Generazione Erasmus COVER

Non è la prima volta che mi trovo a proporre pubblicamente una recensione letteraria. Per Filosofia e Nuovi Sentieri (FeNS) ho potuto infatti curare diverse pubblicazioni di questa natura. Tuttavia, diversamente dal passato, ci tengo a formulare una breve chiosa iniziale per amor di chiarezza e per non tradire quell’onestà intellettuale che apprezzo in molti intellettuali di personale riferimento e che cerco sempre di rispettare nel mio modesto lavoro, in prima persona. Dunque, rispettosamente sia nei confronti dei lettori, non meno che dello stesso autore di quest’opera, e anzitutto di me stesso, vorrei fissare alcuni punti introduttivi che determineranno non l’esposizione contenutistica, quanto più quella formale del mio intervento. Ho letto con interesse l’elaborato assai documentato di Borgognone sapendo fin dall’inizio di non approcciare certo un lavoro che avesse le mie medesime posizioni filosofiche, politico-sociali – nel senso più generale possibile –, nondimeno l’obiettivo vocazionale che molto umilmente perseguo non solo nella collaborazione portata avanti con passione con la rivista FeNS, ma anche nella vita è il comprendere. Per dirla à la Spinoza: “né piangere né ridere, il comprendere”. Ragion per cui non disdegno affrontare letture lontane dalla mia prospettiva, la quale va formandosi a fronte della mia esperienza singolare, e di studio e di vita materiale. Alla luce di questa generale e vincolante condizione a cui rispondo desidero quindi portare in superficie, con questa mia recensione, il contenuto che l’Autore ha obiettivamente curato e dettagliato. Ovviamente, soltanto gli snodi maggiori della trattazione Generazione Erasmus entro i confini di una contenuta recensione. Detto ciò, però, verrei meno alla mia soggettività non solo in qualità di lettore, bensì pure di persona pensante – o che almeno tenta di esserlo – qualora non mi ponessi con sincerità in dialogo con quanto letto e, mediatamente, con l’Autore. Così, al fine di tenere insieme queste diverse volontà senza fare confusione, proporrò un’esposizione nella quale quel poco che per spazio posso dire per definire alcuni miei pensieri ‘per contro’ o ‘in linea con’ le idee dell’Autore sarà opportunamente evidenziato come tale, ossia in quanto ‘personale’ e che non deve risultare per il lettore come uno statuario movente per declassare l’intero componimento letterario.
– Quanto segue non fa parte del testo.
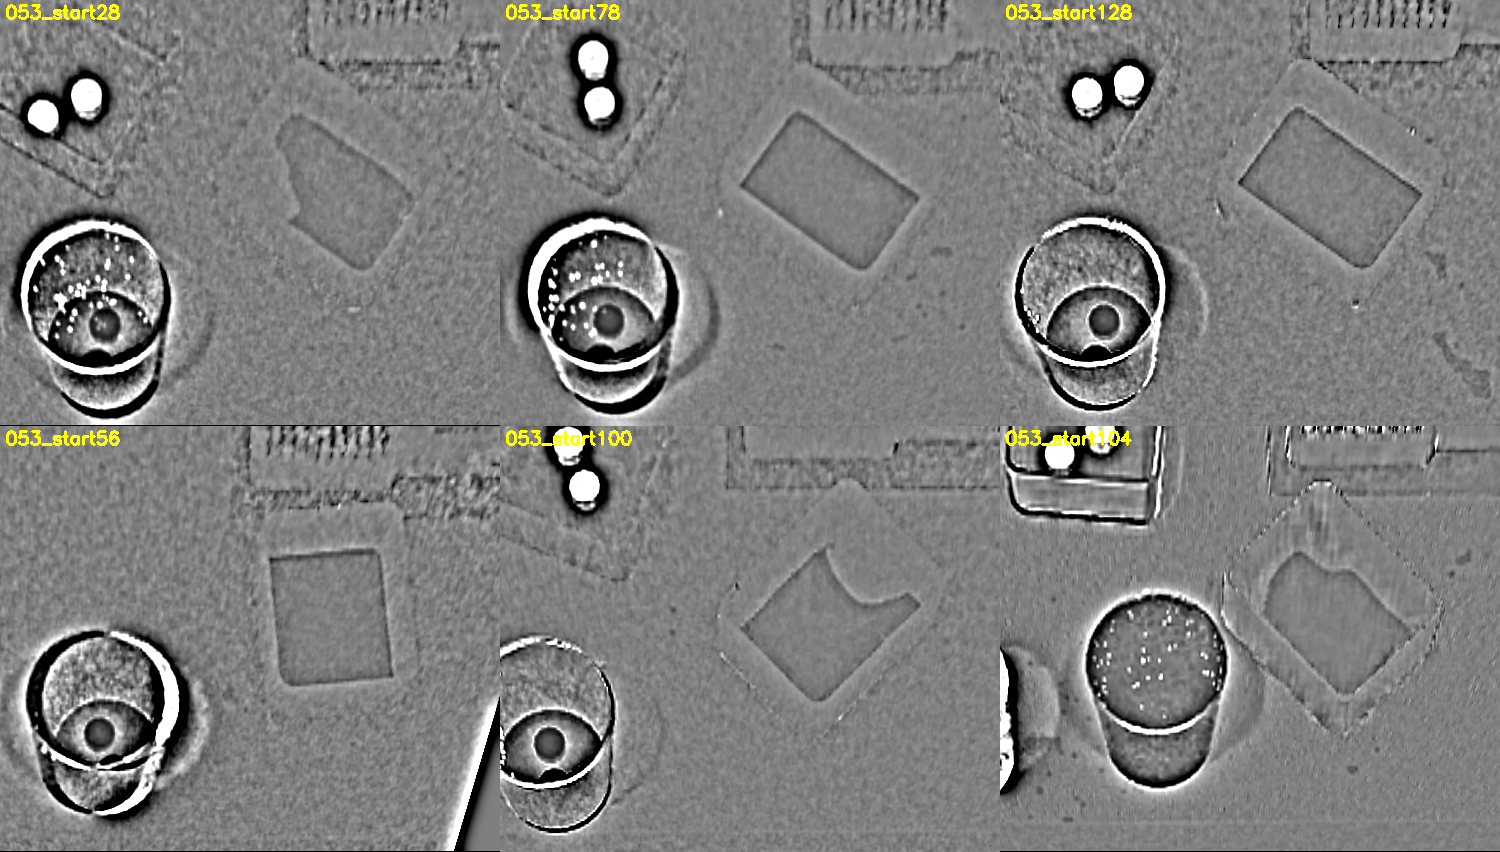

L’Autore del volume presenta immediatamente il sistema Erasmus come un sintomo sostanziale di un ideologico Pensiero Unico vigente. Già nella Prefazione di Francesco Borgonovo, l’Erasmus viene descritto come il logico – secondo una logica perversa – prodotto dello «internazionalismo progressista e capitalismo sfrenato». In altri termini, soltanto «una delle tante declinazioni della cultura della mobilità» [p. 10]. Il quadro della trattazione è dunque massimamente chiaro. Qui, però, mi permetto di introdurmi, per la prima volta, con l’obiettivo di denunciare quello che, a mio modo di vedere e di vivere questo mondo globalizzato, risulta essere una totale estremizzazione nonsense che rasenta, moralmente, l’indecenza e, intellettualmente, la follia. Si legge infatti:«Se Valeria Solesin è morta, se Fabrizia Di Lorenzo è finita nel novero dei dispersi, è colpa di questa assurda ideologia dello spostamento di massa» [p. 11]. Ora, non solo mi sembra – può essere pure che sbagli – molto irrispettoso e quantomeno poco decoroso imbastire ragionamenti sulle vittime di atroci attacchi contro la vita, tra i quali il terrorismo, ma in aggiunta ritengo con fermezza che pretendere di discutere seriamente, mostrando le proprie ragioni a partire da un commento ex post su uno stato di fatto obiettivamente imprevedibile quale è la morte di un individuo in generale, e ancor più la morte violenta del tutto innocente, lascia davvero esterrefatti. Ciò mi parrebbe ammissibile, semmai, qualora volessimo adeguarci al livello di una chiacchiera da bar, ma un volume di più di 500 pagine che si promette di offrire un’analisi seria, documentata e critica per mano di un valido studioso non è certo il luogo adatto. Quindi, confessando di poter essere pure d’accordo, in potenza, con una istanza critica verso lo status quo, ci tengo a chiarire l’importanza, scanso invalidare qualsiasi critica, di mantenere una conduzione del discorso entro termini corretti, o almeno umani.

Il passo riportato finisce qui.